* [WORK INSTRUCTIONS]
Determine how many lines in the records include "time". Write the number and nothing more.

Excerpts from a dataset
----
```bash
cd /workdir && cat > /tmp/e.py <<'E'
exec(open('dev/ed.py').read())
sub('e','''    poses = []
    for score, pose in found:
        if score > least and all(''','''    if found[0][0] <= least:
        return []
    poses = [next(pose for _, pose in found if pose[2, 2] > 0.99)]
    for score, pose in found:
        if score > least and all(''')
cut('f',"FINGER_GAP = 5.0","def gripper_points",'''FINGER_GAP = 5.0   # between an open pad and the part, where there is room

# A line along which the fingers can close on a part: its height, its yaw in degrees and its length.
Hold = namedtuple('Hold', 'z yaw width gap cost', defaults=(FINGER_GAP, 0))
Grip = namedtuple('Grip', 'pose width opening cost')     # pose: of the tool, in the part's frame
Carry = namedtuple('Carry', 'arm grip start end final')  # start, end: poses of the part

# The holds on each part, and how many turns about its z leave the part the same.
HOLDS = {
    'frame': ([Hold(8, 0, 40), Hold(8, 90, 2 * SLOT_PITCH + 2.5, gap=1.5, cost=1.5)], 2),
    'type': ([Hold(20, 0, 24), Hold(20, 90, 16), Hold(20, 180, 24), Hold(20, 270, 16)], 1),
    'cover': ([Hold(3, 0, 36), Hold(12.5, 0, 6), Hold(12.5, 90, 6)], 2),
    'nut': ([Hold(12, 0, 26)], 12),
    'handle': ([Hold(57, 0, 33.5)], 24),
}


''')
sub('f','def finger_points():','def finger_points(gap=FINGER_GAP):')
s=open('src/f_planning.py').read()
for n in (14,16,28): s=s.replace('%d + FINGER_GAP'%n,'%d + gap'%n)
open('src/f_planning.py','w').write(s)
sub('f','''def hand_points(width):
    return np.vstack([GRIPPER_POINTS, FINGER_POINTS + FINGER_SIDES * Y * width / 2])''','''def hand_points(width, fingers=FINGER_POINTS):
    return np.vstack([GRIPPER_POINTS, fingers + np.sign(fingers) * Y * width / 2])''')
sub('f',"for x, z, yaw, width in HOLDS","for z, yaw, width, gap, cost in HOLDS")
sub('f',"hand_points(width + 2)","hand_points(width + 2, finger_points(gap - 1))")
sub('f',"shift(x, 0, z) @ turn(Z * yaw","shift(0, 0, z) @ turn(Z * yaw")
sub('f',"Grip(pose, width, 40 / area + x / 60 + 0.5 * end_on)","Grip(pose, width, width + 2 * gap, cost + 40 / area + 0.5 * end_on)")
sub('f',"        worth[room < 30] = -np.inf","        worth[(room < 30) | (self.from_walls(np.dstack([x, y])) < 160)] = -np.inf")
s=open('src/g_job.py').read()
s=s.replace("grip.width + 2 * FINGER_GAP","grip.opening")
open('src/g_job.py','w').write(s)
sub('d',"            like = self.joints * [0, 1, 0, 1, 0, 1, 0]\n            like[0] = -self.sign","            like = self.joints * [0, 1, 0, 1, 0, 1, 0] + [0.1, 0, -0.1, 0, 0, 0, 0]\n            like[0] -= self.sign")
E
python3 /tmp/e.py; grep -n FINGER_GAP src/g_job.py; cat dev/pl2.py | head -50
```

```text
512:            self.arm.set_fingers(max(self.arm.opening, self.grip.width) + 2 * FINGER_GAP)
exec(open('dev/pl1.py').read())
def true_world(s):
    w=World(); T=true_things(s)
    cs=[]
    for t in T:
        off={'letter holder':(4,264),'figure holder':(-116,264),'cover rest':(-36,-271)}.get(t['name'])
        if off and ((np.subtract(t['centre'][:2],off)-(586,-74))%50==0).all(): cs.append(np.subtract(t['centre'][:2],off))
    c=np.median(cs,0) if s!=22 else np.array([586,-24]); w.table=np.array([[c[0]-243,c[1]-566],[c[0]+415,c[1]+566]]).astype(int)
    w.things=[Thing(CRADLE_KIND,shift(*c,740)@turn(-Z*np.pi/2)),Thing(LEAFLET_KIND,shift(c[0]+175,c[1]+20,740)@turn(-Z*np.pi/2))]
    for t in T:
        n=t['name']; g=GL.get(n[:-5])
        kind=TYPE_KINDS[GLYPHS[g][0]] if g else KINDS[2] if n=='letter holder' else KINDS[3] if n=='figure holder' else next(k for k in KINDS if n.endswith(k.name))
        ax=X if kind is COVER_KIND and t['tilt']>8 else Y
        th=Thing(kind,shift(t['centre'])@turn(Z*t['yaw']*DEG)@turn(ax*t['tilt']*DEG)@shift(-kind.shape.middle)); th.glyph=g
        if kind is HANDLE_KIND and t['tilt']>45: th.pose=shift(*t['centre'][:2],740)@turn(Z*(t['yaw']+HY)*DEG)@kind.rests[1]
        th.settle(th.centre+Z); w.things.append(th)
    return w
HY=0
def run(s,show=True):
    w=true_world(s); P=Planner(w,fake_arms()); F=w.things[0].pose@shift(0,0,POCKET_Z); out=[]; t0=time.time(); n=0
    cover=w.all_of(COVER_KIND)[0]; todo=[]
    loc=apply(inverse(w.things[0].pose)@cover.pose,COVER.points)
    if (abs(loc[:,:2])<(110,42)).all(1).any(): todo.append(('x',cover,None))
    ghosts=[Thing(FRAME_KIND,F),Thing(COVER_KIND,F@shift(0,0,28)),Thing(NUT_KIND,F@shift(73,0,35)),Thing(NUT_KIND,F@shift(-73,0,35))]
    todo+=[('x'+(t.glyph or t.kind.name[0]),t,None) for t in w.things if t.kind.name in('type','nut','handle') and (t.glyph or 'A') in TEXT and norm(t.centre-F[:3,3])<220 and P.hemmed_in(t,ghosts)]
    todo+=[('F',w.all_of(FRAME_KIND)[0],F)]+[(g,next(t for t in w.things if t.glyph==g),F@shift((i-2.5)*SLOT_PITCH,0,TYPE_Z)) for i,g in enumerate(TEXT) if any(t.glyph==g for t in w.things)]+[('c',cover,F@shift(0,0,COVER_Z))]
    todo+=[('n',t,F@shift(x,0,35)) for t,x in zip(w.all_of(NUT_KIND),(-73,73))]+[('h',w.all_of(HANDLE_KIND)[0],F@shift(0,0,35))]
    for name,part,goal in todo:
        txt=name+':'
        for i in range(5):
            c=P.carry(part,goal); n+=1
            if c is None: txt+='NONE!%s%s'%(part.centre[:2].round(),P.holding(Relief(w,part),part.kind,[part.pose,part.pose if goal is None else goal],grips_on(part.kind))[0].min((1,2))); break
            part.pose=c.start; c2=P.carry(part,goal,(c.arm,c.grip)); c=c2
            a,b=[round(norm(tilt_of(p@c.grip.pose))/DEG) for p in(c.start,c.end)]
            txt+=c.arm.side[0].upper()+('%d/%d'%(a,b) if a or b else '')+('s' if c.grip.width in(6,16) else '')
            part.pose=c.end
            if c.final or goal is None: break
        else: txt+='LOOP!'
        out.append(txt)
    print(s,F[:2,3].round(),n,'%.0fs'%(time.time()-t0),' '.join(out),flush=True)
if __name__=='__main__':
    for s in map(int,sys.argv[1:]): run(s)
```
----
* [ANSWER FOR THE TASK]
2